Tepat jam sembilan malam acara telah usai dan para tamu sudah pulang.

Kini tinggal Dion dan keluarganya termasuk Silvia,

"Nak kami pulang dulu ya, Silvia papa pulang ya," pamit
Dhafir pria paruh baya yang masih keturunan arab itu sambil mengusap kepala Silvia dengan sayang.

Saat Dion mengantar sang ayah ibu Dion menarik tangan Silvia dengan kasar membawanya menjauh dari lokasi suami dan anaknya.

"Ingat kamu tidak boleh tidur satu ranjang dengan Dion, dan jangan kau menggoda Dion untuk menidurimu," kecamnya setelah itu meninggalkan Silvia sendirian.

Ya di harus ingat posisinya dia memang istri Dion tapi bukan gadis yang di cintai oleh Dion.

Menghampiri Dion yang telah kembali dari mengantar orang tuanya ke parkiran.

"Ayo," ajak Dion sambil menggandeng tangan Silvia, membawanya kekamar yang telah di persiapkan untuk dirinya dan Silvia.

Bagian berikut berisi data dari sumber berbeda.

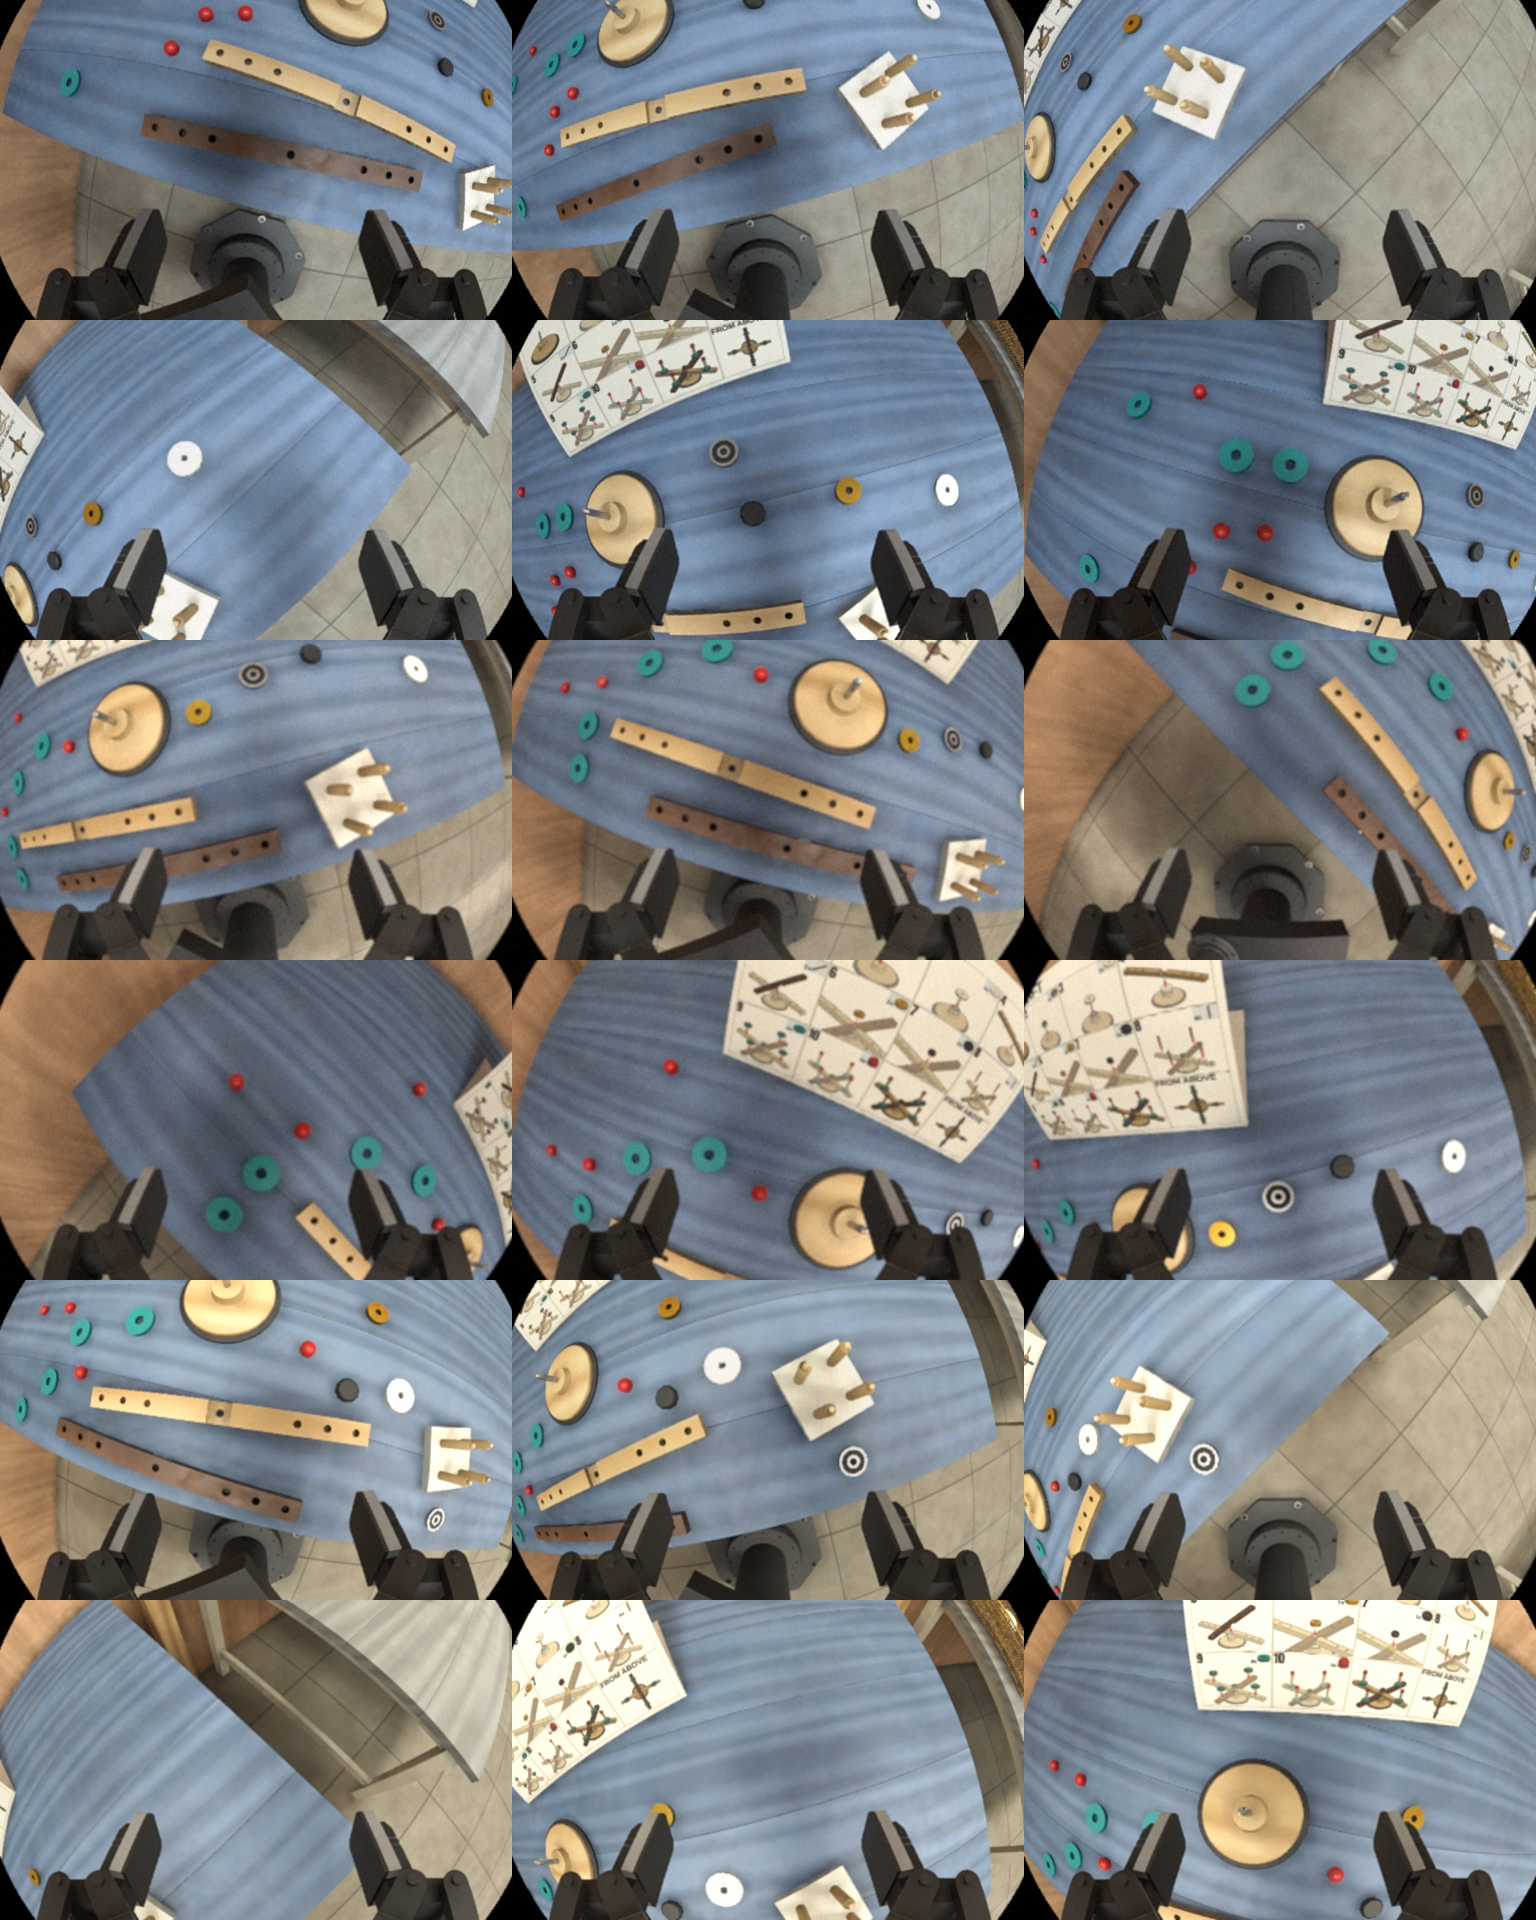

Duduk di ujung ranjang yang penuh dengan taburan kelopak mawar begitu identik dengan malam pertama pengantin baru, tapi hal itu tidak berlaku untuknya dan Dion pernikahan mereka bukanlah pernikahan atas dasar cinta, pernikaha itu terjadi atas dasar mempertahankan reputasi dan harga diri, tidak ada yang istimewah dari pernikahannya semua sudah diatur sedemikian rupa jadi dia tidak memiliki harapan atau tujuan untuk pernikahannya. Yang perlu dia lakukan adalah bertahan jika di perlukan lalu pergi jika perannya sudah selesai.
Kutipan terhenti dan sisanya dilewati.